I'll freely admit that as a dabbler in screenplays myself, I sat there with a huge streak of jealousy running through me, because there's truly fantastic writing and skill on show here. One example is the scene where Gerard Butler is sat at a dinner table in a posh London restaurant with the corporate lawyer totty that is Thandie Newton. Butler's character clearly fancies her, but suspects she's just 'too' dangerous and out of his league. Slipping the bulging loot bag he's delivering under the table towards her long and unfeasibly delicious legs, he relays how the swag was attained...with a "bit of bother". It then cuts back to the actual robbery - which of course goes horribly wrong - and then just get progressively worse - not too clever types doing not too clever things. From this hilarious flashback, the movie keeps flicking forward again to their sexually loaded conversation - and back again to more carnage with an escalating pumping soundtrack. It's kind of Ritchie's trademark style, but it's so damn good that you don't even notice how cleverly its been worked out and edited together. It's slick stuff and impressively so.
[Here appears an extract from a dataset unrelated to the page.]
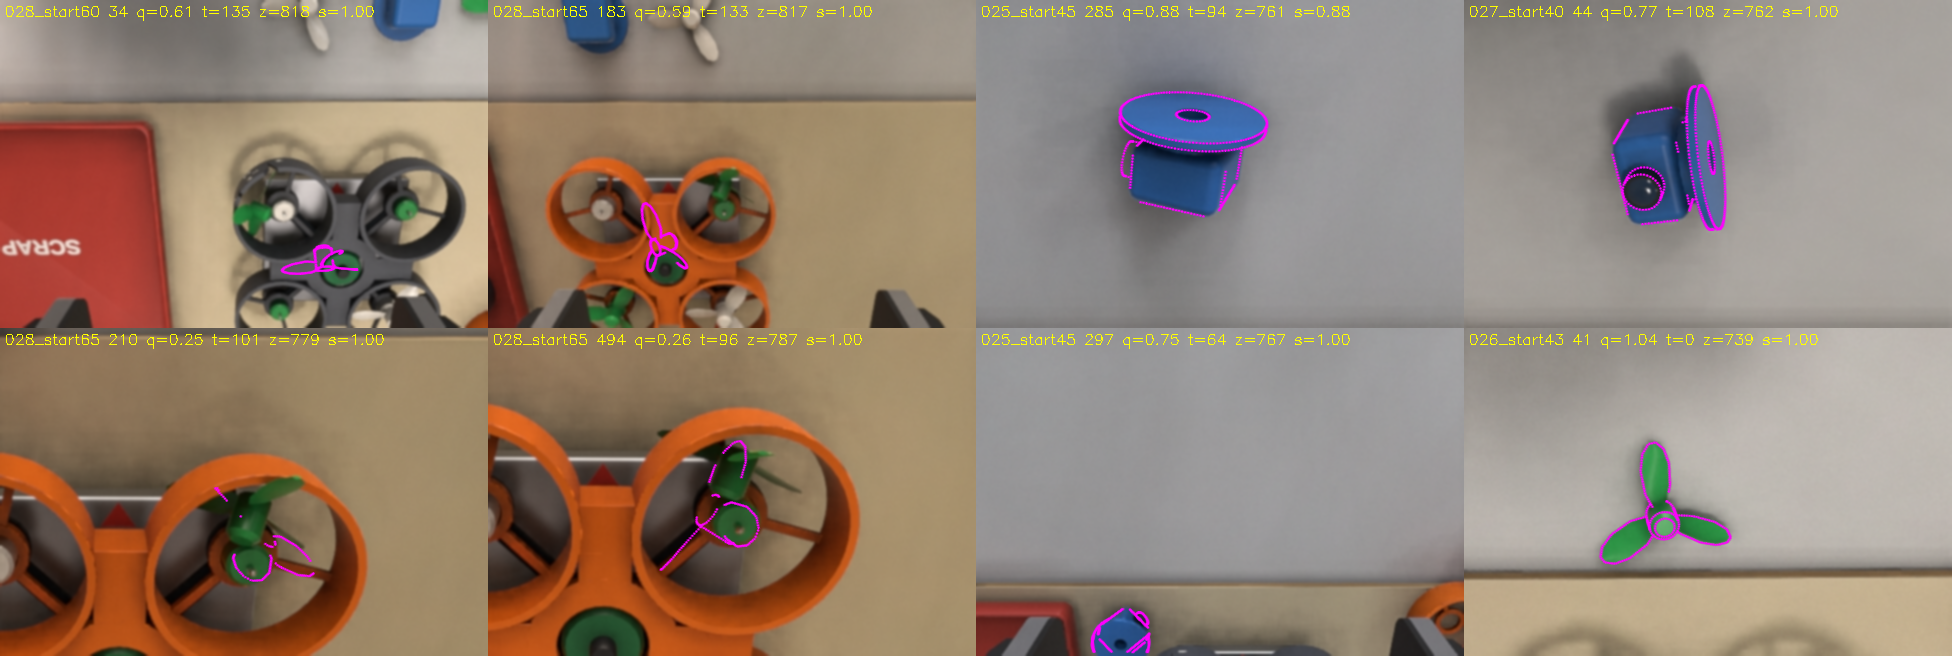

The movie is not a masterpiece by any stretch of the imagination, but it's a damn good watch and more importantly - wildly entertaining. And come the sly and clever ending, you're left wanting more - and there's even a hint of a sequel in the closing credits.

In the vernacular "RocknRolla" is a blinding bit of fun and on Blu Ray - looks and is - the absolute business. Highly recommended and a job well done.